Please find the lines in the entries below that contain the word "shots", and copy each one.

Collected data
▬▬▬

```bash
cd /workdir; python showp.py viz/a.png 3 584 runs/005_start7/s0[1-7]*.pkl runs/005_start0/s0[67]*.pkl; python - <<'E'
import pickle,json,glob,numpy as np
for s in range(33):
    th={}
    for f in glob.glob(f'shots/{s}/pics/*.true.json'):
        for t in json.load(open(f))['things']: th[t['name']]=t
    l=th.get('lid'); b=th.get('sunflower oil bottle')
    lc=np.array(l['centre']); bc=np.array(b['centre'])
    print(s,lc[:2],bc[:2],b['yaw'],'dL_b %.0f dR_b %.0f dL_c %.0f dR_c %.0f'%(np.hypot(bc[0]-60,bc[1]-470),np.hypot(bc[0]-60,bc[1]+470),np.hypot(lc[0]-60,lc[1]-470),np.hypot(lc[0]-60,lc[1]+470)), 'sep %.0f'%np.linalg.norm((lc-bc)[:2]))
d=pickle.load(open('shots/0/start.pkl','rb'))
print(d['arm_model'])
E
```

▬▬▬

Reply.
    for f in glob.glob(f'shots/{s}/pics/*.true.json'):
d=pickle.load(open('shots/0/start.pkl','rb'))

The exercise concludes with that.